The movement of goods and people has always been essential to our economic, social and political development. To enable this movement to take place modern societies have created various kinds of transport systems, such as canals, railways, roads, pipelines, airports and seaports.
The form of any system and its relationship with the physical landscape in which it is built result from the interaction - and interdependence - of many factors. They include the system's function - particularly the characteristics of the traffic it has to carry - the technological knowledge at the time it is built, and the level of finance and organization available.
Inland Waterways
Rivers can be modified for commercial navigation by dredging and straightening, or a canal can be dug to bypass part of a river's course. On the River Rhone, for example, canal bypasses not only improve navigation along the river but are also the sites of hydroelectric power stations.
For a canal to cross a major watershed between rivers, it must be made to ascend and descend, and water must be supplied to the summit level. The usual method of negotiating gradients is by locks, such as those in the Panama Canal or in the Soo canals between Lakes Superior and Huron. Alternatively a vertical lift can be used, which has the advantage of saving the water consumed by a boat's passage through locks.
Cheaper surface crossings (but at the expense of more locks) can be made at higher levels; in this case water may have to be pumped up to the summit. Canals are efficient as a means of moving freight; the Panama Canal for example, a vital link between the Atlantic and Pacific seaboards of the Americas, can take 80,000-ton ocean-going vessels.
On the Great Lakes, ore and grain from ports such as Chicago are carried via the Saint Lawrence Seaway by canals which have become an international trade route to the Atlantic Ocean.
Rail and Road Transport
Pioneering railway engineers in early nineteenth-century Britain planned routes for rail transport with profiles that included gently graded sections and short, steeper sections. Cable haulage was used on the steeper gradients and steam locomotives on the gentler slopes, until it was found that heavier, more powerful locomotives could haul trains up more severe gradients than was first thought - 1 in 70 or steeper in normal use, and up to 1 in 14 in extreme cases.
Cables and racks are still used on mountain rail transport, with gradients of up to 1 in 3. But conventional rail transport is demanding in its route requirements because its motive power and braking relies on friction between steel and steel; track curvature is also determined by the traffic's speed requirements.
In anything but the gentlest terrain, therefore, rail transport needs large-scale earthworks, often including tunnels, bridges and viaducts. Long, steep climbs may be achieved by spirals or switch-backs.
Routes for high-speed trains were first built in Japan and France, and then in Germany and the UK and are becoming common-place in other first world countries. The present trend in developed countries is to reduce the track mileage, cut out uneconomic rural routes and concentrate on fast, efficient intercity and commuter routes.
The future or rails travel may be in maglev (magenetic levitation) trains, such as the one now being used in China, the Shanghai Transrapid, and still being tested in Germany.
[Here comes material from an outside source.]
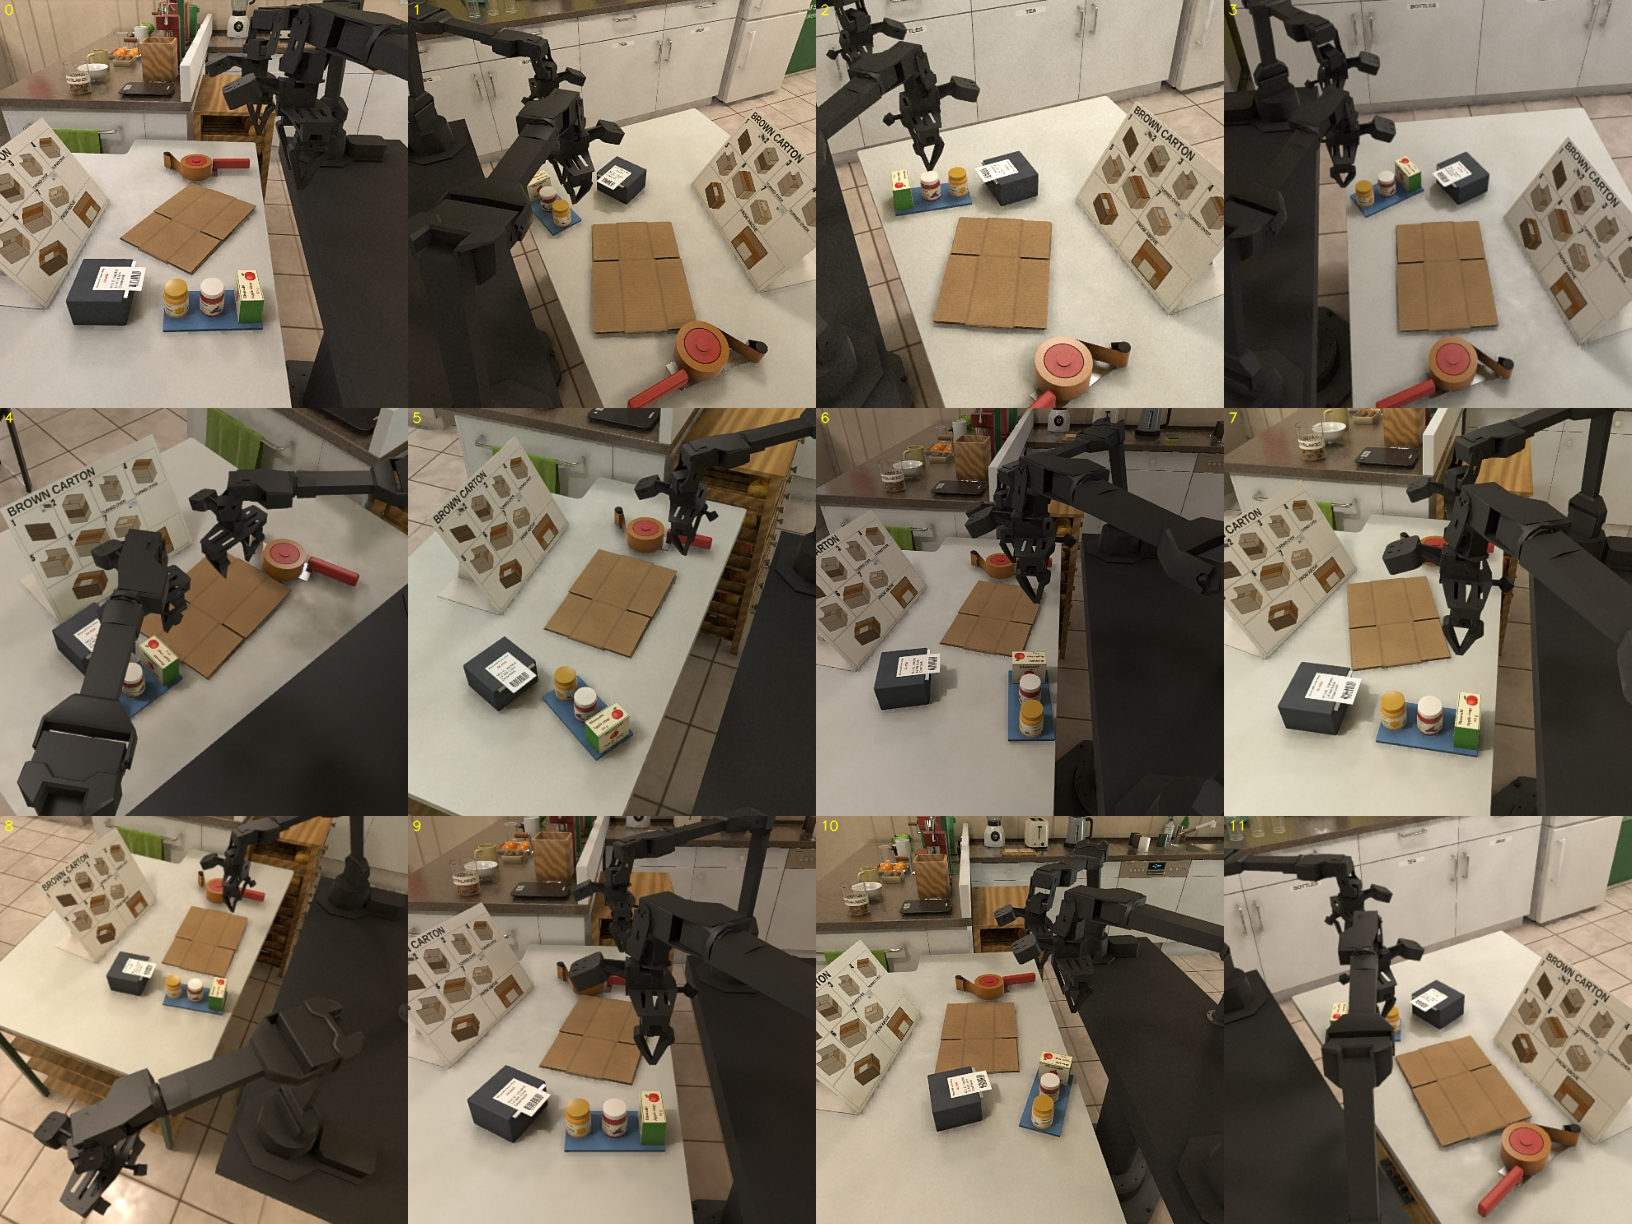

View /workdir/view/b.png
The variety of roads through time has closely reflected the demands of their traffic. Purpose-built motor roads, which first appeared in the United States and Western Europe in the 1920s, are potentially the most demanding of all.
The German Autobahn and the French Autoroutes such as the El 5 from Paris to Marseilles, for example, are designed to carry large volumes of traffic at speeds of 120km/h or more and require gentle curves (an average radius is about 3km) and gradients - 1 in 3 is typical for the steepest gradient - to maximize traffic flow and safety.
Pipelines
Large quantities of liquids or liquidized solids can be moved continuously along pipelines, with the benefit to the environment that, once the pipeline is buried underground, the landscape can be restored.
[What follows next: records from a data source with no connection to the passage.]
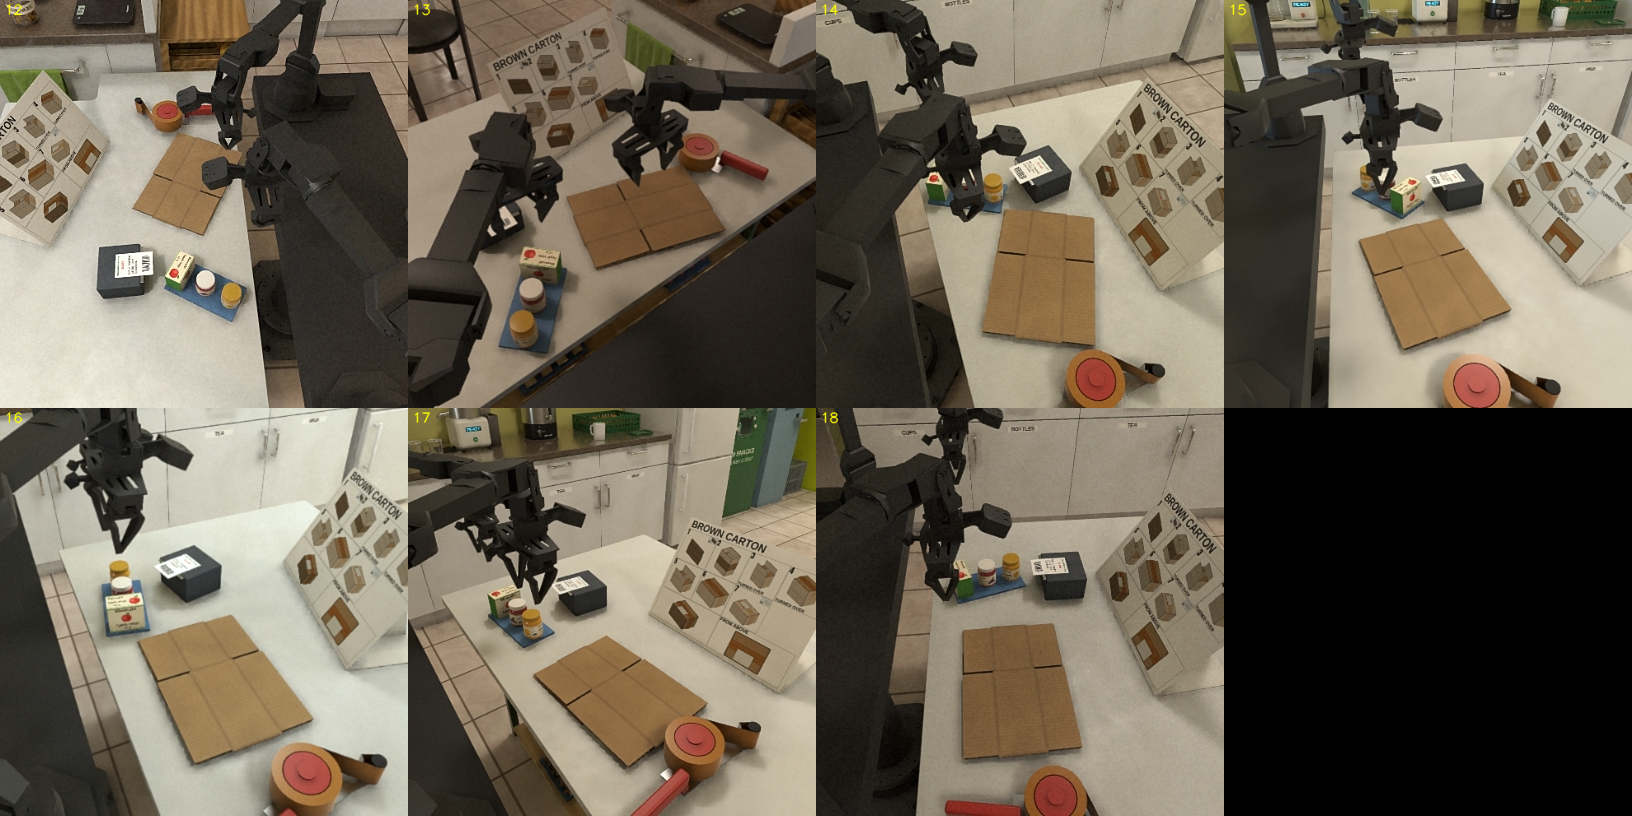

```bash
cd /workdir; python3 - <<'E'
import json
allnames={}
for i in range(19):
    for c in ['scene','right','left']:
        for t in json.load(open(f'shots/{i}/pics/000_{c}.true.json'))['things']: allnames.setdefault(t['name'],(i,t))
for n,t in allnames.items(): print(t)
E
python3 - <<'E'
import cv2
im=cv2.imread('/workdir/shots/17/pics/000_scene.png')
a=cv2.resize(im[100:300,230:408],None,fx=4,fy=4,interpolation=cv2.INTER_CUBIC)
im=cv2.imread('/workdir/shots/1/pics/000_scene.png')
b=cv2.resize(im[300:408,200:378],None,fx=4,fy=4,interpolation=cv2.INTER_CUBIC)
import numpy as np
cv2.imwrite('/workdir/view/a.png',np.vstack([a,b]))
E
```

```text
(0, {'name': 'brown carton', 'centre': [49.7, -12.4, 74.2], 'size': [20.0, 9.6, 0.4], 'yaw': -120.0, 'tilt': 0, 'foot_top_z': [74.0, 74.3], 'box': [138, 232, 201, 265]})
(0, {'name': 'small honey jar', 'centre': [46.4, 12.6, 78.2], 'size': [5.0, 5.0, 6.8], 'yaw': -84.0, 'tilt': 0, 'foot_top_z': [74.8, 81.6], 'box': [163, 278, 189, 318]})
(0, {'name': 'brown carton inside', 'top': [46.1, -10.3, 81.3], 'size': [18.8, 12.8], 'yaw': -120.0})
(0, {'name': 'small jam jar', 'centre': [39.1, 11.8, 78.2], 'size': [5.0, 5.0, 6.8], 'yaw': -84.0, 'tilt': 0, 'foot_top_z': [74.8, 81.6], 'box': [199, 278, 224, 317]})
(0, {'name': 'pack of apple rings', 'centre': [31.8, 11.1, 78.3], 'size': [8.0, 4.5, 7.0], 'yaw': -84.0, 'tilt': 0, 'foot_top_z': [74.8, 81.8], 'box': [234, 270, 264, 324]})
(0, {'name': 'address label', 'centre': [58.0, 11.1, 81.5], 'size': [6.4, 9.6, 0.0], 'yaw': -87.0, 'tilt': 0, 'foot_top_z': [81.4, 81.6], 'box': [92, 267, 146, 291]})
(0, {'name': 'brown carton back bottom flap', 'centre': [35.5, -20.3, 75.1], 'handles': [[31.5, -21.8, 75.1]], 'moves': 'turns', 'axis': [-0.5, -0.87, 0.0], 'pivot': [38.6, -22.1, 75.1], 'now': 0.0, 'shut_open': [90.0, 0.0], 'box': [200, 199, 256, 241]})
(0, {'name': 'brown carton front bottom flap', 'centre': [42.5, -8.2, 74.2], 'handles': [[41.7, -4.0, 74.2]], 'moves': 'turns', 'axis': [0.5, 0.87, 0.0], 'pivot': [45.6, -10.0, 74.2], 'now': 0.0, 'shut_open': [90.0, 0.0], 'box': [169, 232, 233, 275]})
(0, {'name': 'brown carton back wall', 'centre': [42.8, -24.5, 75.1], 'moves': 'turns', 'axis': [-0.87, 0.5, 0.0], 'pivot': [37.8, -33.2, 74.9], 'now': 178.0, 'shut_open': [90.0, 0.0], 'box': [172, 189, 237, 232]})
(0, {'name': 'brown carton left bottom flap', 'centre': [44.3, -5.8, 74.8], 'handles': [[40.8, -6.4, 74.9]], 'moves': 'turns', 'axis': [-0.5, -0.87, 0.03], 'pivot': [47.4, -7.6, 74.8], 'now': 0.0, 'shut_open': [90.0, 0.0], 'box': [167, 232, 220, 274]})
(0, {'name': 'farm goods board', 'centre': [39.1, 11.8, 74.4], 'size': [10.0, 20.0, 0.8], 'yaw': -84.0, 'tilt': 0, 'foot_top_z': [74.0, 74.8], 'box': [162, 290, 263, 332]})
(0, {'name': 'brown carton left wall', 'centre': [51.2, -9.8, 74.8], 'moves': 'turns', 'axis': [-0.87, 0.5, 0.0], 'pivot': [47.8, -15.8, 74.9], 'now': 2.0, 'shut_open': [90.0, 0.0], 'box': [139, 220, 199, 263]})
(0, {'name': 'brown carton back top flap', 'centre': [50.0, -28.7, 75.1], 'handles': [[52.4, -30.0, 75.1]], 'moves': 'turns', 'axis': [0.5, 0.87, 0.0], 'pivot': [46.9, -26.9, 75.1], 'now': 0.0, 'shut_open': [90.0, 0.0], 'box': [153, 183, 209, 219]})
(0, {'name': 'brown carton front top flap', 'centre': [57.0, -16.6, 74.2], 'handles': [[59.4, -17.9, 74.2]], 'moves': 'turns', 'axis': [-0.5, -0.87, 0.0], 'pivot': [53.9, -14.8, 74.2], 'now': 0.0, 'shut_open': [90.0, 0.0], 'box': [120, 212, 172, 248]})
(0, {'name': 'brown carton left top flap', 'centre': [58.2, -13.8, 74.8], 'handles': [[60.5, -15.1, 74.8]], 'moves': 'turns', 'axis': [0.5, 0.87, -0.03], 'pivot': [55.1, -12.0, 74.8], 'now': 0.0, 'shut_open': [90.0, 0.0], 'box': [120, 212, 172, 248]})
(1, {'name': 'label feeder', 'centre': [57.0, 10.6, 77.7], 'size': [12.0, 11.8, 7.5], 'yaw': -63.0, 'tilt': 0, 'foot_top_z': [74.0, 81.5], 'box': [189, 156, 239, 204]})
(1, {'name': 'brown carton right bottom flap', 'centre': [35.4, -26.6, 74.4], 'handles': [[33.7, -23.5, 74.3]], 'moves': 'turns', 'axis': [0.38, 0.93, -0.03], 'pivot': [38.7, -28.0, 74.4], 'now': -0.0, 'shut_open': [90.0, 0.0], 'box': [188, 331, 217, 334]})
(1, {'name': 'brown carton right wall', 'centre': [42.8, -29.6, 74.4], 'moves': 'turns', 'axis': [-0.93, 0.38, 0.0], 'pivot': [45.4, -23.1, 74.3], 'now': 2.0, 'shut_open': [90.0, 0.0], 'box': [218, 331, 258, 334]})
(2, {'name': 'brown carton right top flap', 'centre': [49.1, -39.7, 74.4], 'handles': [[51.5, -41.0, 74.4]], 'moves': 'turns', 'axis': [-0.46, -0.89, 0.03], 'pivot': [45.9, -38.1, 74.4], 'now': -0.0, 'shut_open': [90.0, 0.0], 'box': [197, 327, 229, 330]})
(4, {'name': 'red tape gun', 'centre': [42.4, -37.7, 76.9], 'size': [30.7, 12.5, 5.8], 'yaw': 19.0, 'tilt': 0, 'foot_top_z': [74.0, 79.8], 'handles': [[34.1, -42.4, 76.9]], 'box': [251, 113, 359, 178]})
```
In some areas, however, the nature of the ground makes surface-laying necessary, such as the oil pipeline from the Alaskan fields (which would be affected by the permafrost if it were laid underground).
Pipelines can also be laid underwater, such as those used in the development of North Sea oilfields. Very steep, even vertical, ascents and drops can be incorporated in a route, although the cost of pumping then increases.
Liquids, such as some crude oils, may have to be heated to reduce their viscosity, especially in cold climates. In inhabited areas, corridors of open land have to be designated to allow safety margins between pipelines and buildings.
Airports and Seaports
Unlike most land transport systems, air and sea transport do not need extensive, constructed routes (apart from ship canals), although the radar, radio and light beacons that control the airways and seaways are necessary land-based facets of aviation and shipping.
A modern airport may cover many square kilometers, 12.14 square kilometers in the case of London Heathrow, and requires that there should be no high ground or tall buildings nearby - at least in line with landing and take-off paths.
Modern seaports also require large areas of level land, which must be adjacent to deep water. Increases in ship size since the 1950s, particularly of oil tankers and bulk ore and grain carriers, have made older ports obsolete and new facilities have to be built or a completely new terminal may be required. The size of new ships is often dictated by the capacities of the ports where they must dock.
Containerization of freight has increased the demand for new land-based facilities, notably large open areas for container stacking, with road and rail access.